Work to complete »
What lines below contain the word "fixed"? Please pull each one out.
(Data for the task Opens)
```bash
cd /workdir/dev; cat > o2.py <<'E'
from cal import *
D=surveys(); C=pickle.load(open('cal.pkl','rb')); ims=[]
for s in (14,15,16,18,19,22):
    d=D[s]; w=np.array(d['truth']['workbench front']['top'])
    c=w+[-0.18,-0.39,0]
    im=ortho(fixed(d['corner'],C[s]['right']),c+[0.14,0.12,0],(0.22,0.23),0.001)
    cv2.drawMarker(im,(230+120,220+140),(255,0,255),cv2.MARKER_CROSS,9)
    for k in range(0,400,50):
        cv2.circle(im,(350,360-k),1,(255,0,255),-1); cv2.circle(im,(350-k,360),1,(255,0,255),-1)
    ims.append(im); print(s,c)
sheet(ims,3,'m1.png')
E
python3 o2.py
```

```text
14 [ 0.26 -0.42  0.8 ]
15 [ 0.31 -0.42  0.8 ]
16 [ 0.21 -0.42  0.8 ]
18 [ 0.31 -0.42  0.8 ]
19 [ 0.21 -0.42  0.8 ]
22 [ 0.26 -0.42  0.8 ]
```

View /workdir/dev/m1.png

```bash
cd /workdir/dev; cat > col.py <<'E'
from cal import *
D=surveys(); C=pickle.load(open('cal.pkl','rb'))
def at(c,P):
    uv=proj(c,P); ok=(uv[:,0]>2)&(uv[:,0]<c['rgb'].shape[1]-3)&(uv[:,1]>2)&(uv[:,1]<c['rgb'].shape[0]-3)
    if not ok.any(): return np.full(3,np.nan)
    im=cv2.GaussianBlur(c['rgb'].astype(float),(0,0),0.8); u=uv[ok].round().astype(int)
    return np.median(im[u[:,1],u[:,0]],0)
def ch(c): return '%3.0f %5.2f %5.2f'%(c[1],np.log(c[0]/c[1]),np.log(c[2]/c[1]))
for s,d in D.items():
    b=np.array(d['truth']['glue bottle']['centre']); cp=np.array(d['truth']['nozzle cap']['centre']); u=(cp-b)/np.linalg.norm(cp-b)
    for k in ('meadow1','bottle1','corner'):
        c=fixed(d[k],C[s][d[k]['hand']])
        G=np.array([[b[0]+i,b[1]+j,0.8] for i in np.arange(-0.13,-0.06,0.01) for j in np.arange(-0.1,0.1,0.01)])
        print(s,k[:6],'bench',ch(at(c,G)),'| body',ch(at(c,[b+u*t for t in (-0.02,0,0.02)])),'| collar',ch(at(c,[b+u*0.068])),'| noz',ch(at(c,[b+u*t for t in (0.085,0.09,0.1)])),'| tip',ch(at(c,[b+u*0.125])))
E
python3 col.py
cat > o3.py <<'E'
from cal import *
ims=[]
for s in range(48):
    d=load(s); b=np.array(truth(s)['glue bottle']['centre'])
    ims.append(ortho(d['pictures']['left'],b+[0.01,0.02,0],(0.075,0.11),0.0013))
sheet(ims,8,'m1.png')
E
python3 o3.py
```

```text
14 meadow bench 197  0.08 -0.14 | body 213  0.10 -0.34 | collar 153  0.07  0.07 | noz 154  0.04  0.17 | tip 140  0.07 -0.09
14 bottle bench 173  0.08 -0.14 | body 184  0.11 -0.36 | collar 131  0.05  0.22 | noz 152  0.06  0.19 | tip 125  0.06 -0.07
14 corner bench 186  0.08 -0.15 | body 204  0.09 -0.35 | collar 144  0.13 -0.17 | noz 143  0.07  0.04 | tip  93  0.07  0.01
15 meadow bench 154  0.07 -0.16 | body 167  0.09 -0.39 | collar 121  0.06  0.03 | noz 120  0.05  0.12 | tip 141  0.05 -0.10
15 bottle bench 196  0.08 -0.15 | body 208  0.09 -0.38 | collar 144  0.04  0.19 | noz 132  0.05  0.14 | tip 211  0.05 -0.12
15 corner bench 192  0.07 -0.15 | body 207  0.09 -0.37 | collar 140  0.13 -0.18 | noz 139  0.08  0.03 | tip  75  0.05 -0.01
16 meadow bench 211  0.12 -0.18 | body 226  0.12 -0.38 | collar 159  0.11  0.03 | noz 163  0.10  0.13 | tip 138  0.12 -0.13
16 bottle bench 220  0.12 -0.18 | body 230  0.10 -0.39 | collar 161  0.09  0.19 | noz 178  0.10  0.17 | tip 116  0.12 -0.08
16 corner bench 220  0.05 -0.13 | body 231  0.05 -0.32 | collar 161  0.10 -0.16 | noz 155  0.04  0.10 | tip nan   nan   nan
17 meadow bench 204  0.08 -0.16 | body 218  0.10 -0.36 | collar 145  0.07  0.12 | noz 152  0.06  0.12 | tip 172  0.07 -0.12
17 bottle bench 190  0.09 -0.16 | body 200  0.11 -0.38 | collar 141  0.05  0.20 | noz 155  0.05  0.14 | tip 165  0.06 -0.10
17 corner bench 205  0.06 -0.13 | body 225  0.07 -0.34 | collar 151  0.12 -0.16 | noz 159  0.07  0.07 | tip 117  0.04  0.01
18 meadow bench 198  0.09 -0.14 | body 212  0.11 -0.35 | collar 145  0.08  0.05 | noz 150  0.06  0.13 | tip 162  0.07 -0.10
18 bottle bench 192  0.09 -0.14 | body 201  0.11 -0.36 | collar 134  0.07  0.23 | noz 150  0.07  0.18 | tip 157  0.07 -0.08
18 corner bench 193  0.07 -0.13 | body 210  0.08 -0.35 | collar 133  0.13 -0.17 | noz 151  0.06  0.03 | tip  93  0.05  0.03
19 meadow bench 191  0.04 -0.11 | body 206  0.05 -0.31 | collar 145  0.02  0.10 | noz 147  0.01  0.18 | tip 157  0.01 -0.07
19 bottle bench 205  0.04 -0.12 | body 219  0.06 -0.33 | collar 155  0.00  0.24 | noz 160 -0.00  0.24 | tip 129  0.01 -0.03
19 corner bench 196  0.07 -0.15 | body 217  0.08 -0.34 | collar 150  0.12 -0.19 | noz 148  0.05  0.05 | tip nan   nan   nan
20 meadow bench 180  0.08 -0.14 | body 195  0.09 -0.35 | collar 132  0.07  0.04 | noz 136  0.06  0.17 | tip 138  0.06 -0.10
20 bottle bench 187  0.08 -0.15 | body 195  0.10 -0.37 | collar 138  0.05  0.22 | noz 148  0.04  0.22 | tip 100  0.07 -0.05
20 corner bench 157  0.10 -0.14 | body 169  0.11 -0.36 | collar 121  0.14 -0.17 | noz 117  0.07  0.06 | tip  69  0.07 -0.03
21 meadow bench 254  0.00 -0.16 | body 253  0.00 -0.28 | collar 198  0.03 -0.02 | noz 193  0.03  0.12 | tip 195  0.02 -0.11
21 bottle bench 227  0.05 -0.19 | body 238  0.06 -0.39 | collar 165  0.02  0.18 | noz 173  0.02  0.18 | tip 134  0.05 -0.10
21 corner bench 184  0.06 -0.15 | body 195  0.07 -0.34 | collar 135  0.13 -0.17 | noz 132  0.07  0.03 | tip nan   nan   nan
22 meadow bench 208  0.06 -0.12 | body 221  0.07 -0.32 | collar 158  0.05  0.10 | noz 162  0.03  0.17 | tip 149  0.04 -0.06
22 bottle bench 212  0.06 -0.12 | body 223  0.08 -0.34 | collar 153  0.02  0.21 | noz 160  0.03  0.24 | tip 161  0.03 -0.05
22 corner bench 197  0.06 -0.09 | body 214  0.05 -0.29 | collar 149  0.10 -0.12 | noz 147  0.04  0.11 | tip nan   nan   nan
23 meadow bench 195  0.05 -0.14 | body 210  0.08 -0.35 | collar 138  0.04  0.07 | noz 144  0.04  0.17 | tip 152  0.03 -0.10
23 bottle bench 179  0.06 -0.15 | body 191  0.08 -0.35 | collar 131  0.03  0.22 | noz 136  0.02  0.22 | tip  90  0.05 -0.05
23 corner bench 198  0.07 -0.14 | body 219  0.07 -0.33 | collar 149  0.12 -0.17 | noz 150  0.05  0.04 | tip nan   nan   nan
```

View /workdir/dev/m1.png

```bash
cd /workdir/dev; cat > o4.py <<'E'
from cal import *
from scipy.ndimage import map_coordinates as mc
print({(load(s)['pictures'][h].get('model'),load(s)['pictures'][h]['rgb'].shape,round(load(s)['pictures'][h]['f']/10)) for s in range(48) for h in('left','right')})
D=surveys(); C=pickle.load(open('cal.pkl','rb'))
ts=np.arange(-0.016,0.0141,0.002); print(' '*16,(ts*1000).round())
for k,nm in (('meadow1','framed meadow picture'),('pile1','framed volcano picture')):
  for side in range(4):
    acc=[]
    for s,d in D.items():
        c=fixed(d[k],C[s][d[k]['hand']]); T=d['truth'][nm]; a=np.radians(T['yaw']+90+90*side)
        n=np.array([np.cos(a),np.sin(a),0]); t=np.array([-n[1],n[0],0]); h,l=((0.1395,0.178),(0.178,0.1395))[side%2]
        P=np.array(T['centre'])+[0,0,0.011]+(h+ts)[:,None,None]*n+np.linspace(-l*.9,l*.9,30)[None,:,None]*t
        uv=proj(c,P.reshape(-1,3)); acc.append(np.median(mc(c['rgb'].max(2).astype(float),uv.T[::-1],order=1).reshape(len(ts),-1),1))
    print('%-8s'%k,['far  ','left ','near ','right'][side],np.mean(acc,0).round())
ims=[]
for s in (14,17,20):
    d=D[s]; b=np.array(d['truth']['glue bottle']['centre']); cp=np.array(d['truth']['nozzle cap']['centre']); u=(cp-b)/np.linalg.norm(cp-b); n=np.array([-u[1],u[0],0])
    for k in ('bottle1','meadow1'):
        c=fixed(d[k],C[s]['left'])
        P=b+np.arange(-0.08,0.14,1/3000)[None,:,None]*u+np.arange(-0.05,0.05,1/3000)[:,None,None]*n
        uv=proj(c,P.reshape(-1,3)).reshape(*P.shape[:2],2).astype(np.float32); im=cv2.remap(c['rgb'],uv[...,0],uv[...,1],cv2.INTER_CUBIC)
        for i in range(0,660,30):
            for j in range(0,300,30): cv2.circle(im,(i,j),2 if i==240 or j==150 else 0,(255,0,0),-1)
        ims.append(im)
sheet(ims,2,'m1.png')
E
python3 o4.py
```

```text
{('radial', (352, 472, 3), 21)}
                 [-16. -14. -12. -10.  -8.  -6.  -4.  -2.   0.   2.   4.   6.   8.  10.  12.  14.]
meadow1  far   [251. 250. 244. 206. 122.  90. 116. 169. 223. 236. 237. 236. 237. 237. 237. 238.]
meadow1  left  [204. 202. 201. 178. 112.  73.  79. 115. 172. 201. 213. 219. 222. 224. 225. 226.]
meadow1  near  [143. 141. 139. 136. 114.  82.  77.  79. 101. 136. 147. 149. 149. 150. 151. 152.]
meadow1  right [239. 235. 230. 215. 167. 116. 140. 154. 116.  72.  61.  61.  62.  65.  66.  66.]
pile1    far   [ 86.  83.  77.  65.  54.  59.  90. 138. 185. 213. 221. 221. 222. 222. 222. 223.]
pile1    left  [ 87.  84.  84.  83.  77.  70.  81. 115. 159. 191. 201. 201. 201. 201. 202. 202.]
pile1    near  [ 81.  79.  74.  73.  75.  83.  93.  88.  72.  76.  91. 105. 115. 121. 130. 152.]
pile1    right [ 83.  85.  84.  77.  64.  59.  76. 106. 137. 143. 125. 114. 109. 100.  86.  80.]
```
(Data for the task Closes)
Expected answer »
    im=ortho(fixed(d['corner'],C[s]['right']),c+[0.14,0.12,0],(0.22,0.23),0.001)
        c=fixed(d[k],C[s][d[k]['hand']])
        c=fixed(d[k],C[s][d[k]['hand']]); T=d['truth'][nm]; a=np.radians(T['yaw']+90+90*side)
        c=fixed(d[k],C[s]['left'])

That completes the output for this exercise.